Der Geistliche bat Gottlieben in seine Studierstube. Bald waren die Herren in ein Gespräch geraten, das es in sich hatte. Man schrieb den Tag der heilige Gertrud von Helfta, den 17. November 1855 - etwa hundert Jahre nach Lissabon. Der Friedhof Naumburgs an der Saale hatte eine Ordnung, eine Satzung - und beileibe nicht alle Sprüche waren für den würdigen Gottesacker erlaubt.
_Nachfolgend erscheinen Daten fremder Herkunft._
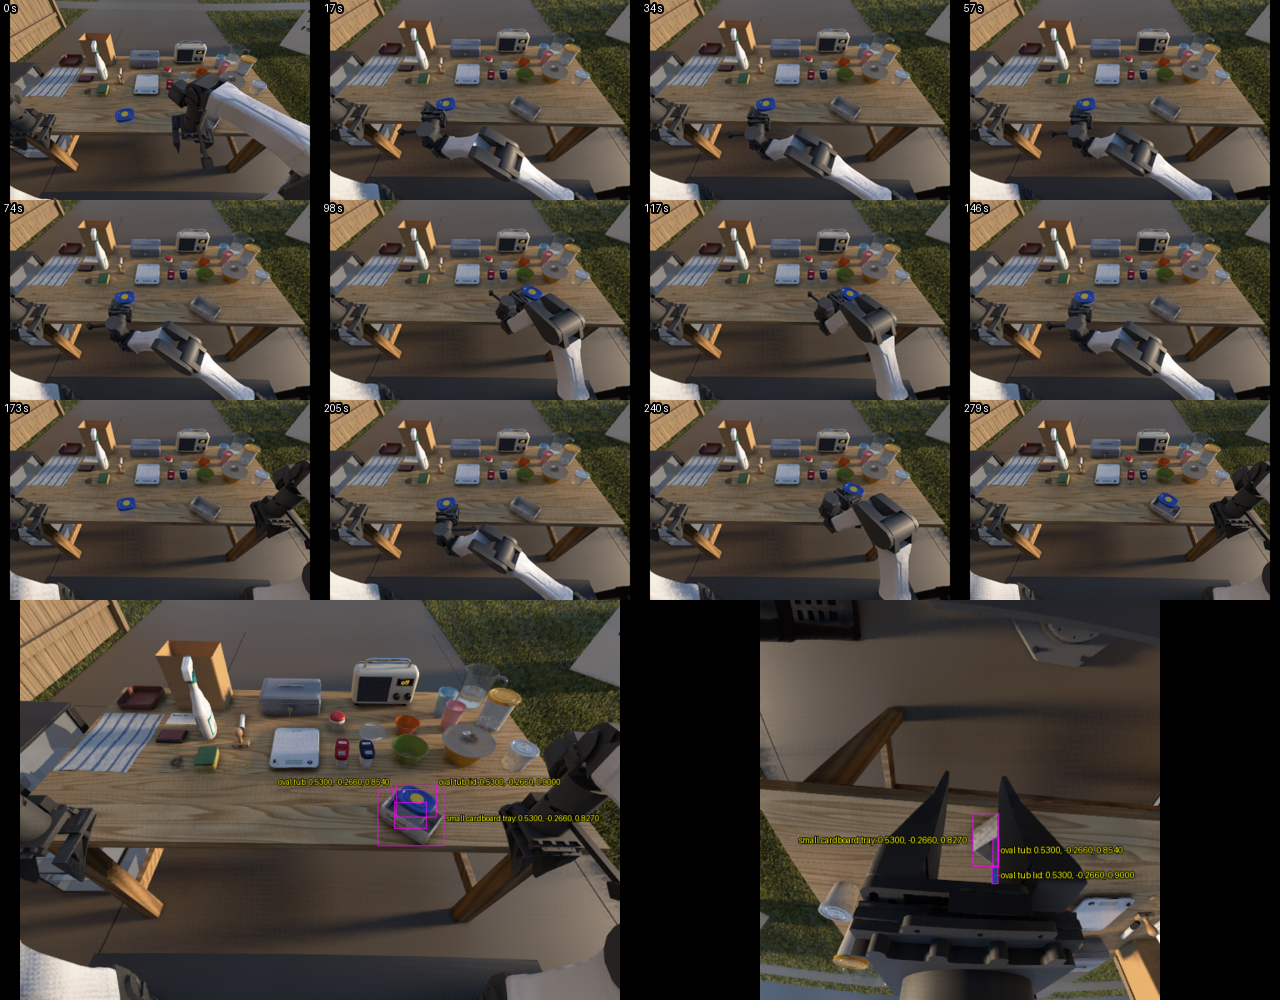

Der Pfarrer legte dem Lehrer Gottlieben deshalb nahe, in Übereinstimmung mit der Tradition der heiligen Kirche den Denkspruch anders zu formulieren. Etwa: „Ich werde auferstehen!“

Aber der alte Gottlieb schüttelte vehement sein Haupt, wobei er ausrief: „Lieber Bruder im HERRN, gerade von dieser Auferstehung weiß ja niemand wirklich etwas.“ Er für seinen Teil wolle nicht nur den Glauben verkünden, sondern auch das, was man sicher wisse. Übrigens auch aus Schuldigkeit Kanten gegenüber, mit dessen Büchern man sich Jahrzehnte lang hartnäckig habe „in Gott habe hineinzweifeln können”. Die Form „Ich werde tot gewesen sein“ als futurum exactum von „ich werde tot sein“ bedeute ja sonnenklar, dass es sogar mit dem Totsein einmal würde vorbei sein müssen. Wie mit allem anderen auch. Mit dem Ausdruck „ich werde tot sein!“ fing zwar alles an. Aber dann, wenn das Totsein erst einmal würde vorbei sein, könne der ihm nachfolgende Zustand ja nichts anderes bedeuten, als eine Art sonderbar-anderes Leben. Nicht wahr? Nebenbei und zusätzlich wäre das endlich auch so etwas wie ein Auferstehungsbeweis ex lege grammaticae - aus dem Gesetze der Grammatik.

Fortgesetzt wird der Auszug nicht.